Lokasi daerah adalah perbukitan dengan kemiringan 20-50 derajat. Daerah lokasi longsor juga merupakan daerah labil. Dengan curah hujan yang tinggi mudah longsor. Sifat tanah yang poros dan mudah terurai menjadi bubur saat tanah jenuh air sehingga dengan mudah meluncur menuruni lereng dan membawa apa saja yang ada diatasnya.
 
Berikut Nama Korban Lonsor dari Pusdalop PB Sumbar yang dirangkum Okezone
1. Nursinah (P/70 th)
2. Tarjuddin (L/65)
3. Martini (P/60)
4. Yulianti (P/26)
5. Rosda (P/55)
6. Aldi (L/9)
7. Asril (L/58)
8. Juliardi (L/25) ditemukan pukul 17.30 WIB (27/1/2013)

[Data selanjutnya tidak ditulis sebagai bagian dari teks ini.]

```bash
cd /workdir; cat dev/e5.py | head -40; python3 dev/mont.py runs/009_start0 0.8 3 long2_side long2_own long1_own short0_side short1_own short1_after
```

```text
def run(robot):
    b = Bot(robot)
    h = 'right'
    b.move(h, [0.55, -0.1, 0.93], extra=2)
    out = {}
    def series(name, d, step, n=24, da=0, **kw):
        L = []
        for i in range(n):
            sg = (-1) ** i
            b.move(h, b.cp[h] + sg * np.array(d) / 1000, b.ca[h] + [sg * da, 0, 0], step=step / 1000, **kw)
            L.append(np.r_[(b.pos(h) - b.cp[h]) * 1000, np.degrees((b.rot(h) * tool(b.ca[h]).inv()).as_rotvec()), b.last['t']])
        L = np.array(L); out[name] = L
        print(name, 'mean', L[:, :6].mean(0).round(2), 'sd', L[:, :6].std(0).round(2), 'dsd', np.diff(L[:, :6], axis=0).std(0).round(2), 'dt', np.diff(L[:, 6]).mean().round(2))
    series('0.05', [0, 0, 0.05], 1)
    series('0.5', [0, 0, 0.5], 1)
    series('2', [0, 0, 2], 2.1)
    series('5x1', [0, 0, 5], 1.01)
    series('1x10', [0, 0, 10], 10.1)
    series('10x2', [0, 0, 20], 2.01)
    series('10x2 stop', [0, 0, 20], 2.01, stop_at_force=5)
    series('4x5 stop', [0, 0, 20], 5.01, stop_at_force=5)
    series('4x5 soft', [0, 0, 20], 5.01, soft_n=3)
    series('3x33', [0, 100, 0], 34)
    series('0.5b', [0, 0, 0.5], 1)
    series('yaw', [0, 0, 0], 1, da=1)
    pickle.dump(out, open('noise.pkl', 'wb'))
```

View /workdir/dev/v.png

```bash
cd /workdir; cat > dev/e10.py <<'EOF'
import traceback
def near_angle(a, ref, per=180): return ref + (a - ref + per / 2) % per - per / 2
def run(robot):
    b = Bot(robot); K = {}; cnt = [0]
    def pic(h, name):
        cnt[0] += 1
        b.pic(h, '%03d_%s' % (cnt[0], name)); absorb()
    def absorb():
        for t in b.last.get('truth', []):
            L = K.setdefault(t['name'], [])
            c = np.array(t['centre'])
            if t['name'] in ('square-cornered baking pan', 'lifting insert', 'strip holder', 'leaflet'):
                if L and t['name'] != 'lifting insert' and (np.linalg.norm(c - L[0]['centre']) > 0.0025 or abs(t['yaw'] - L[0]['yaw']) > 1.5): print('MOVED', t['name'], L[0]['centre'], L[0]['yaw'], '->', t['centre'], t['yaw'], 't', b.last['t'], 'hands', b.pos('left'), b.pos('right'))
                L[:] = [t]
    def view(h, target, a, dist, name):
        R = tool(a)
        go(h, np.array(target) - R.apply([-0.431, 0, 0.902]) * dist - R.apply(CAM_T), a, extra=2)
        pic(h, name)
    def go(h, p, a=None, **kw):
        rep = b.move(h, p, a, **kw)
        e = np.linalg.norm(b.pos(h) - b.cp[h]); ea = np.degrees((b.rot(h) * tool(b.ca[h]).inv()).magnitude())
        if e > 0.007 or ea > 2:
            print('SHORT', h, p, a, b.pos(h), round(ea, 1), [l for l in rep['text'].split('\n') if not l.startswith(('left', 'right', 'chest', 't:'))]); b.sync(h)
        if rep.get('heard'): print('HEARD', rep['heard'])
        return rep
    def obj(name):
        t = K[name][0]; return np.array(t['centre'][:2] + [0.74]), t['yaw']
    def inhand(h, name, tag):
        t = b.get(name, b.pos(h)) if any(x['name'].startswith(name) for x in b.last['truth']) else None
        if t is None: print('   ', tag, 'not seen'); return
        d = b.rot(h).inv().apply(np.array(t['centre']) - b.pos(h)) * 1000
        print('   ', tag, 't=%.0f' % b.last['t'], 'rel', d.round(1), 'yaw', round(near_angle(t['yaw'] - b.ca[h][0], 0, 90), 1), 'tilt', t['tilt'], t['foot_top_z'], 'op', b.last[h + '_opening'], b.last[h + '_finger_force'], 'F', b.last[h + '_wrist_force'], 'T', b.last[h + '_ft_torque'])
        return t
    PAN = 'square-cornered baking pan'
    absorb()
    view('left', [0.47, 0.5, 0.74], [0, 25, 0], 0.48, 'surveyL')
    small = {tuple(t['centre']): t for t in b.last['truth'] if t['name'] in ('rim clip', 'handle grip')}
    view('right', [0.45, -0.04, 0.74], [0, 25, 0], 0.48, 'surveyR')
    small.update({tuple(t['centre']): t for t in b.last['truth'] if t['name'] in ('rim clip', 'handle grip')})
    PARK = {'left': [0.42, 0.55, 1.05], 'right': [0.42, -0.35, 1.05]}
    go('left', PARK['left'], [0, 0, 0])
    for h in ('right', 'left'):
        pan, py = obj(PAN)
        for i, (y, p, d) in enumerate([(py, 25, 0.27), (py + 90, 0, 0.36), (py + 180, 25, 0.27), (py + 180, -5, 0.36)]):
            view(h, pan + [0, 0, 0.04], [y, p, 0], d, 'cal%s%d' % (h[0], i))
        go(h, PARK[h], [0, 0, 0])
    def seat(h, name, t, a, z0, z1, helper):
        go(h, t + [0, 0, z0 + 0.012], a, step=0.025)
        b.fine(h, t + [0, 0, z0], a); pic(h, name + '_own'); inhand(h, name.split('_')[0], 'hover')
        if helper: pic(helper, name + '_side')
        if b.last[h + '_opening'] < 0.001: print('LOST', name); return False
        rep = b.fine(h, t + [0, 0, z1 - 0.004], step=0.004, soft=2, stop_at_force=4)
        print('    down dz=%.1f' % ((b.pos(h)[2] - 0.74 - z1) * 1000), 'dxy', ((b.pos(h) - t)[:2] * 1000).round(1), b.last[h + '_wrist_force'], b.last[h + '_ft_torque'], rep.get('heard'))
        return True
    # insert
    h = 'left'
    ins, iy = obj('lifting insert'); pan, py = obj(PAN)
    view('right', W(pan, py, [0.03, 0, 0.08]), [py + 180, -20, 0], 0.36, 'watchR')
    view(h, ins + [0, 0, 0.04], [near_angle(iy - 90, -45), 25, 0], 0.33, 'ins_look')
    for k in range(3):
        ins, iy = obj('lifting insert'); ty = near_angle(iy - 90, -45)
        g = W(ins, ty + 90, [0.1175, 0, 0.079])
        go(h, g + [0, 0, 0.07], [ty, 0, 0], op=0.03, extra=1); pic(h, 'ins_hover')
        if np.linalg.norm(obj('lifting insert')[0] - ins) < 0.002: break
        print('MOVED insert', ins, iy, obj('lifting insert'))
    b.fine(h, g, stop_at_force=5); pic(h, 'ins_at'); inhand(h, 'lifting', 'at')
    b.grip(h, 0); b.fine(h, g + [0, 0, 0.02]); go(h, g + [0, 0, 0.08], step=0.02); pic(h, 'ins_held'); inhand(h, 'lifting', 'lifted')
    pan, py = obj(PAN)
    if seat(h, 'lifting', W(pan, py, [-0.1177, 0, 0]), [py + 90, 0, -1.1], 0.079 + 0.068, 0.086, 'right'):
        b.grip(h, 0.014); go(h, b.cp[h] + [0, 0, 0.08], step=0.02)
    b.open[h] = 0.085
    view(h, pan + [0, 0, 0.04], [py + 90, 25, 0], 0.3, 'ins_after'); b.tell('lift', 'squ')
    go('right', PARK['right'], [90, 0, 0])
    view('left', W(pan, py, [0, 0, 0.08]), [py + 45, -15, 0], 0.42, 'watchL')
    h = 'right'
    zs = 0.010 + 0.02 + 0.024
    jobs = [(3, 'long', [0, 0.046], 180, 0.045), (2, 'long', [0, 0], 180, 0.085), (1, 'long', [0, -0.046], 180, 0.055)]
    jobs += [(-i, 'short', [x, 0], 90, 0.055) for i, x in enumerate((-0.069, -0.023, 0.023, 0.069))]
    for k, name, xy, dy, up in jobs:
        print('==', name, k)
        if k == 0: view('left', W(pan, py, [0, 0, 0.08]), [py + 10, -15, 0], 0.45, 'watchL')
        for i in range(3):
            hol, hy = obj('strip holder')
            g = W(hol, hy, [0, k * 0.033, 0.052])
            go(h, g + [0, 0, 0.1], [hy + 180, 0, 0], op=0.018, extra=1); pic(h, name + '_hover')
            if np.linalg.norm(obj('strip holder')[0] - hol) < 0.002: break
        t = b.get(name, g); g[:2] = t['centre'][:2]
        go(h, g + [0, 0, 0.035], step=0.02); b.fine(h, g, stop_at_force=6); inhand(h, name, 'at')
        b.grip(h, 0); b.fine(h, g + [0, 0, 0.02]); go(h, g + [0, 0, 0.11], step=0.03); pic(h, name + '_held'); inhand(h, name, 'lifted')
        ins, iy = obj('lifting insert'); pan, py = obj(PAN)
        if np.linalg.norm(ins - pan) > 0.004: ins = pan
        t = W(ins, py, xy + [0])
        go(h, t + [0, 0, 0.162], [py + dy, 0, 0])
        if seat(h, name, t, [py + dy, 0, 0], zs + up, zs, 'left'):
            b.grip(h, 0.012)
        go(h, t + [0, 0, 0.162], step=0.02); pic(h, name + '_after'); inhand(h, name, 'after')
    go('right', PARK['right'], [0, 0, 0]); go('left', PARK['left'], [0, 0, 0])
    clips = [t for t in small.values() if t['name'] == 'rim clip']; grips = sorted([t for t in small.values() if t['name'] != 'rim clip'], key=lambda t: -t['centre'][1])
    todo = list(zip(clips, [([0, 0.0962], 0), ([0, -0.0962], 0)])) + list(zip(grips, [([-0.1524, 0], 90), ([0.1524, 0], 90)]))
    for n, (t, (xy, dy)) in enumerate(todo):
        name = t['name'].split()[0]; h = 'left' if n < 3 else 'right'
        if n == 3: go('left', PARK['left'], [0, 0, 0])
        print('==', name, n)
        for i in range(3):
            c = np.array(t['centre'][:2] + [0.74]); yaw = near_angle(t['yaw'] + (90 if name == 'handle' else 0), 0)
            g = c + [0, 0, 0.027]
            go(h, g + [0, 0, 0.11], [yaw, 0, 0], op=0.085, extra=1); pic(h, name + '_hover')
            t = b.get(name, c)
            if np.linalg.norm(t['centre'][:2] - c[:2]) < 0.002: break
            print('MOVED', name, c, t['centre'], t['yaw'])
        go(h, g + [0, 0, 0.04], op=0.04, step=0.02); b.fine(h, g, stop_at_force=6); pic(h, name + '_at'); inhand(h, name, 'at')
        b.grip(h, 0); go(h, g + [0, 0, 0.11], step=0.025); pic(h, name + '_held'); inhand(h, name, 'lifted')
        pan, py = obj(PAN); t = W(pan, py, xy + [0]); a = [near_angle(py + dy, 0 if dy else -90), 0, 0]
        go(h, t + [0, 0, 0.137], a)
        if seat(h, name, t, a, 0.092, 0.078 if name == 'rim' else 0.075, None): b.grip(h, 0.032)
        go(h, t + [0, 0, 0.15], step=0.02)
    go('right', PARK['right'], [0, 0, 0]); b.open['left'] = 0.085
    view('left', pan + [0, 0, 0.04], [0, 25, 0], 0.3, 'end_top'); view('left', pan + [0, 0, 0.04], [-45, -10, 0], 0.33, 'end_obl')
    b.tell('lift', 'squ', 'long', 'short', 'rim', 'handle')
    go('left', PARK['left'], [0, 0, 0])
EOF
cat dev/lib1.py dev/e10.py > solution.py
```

9. Indah (P/6) ditemukan pukul 17.30 WIB (27/1/2013)
10. Nurhaida (P/23) ditemukan pukul 17.30 WIB (27/1/2013)
11. Dila (P/2) ditemukan pukul 17.30 WIB (27/1/2013)
12. Mursinah (P/50) ditemukan pukul 11.00 WIB (28/1/2013)
13. Reni Astuti (P/38) ditemukan pukul 16.30 WIB (28/1/2013)
14. Kamal (L/1.5) ditemukan pukul 16.30 WIB (28/1/2013
15. Rosmi (P/75) ditemukan pukul 07.30 WIB (29/1/2013
16. Bayar (L/70) ditemukan pukul 11.14 WIB (30/1/2013)
17. Afriyani / Rani (P/8) ditemukan pukul 16.30 WIB (30/1/2013
18. P Dt.Sinaro (L/40) ditemukan pukul 09.45 WIB (31/1/2013
19. Nursidah (P/65) ditemukan pukul 16.40 WIB (1/2/2013)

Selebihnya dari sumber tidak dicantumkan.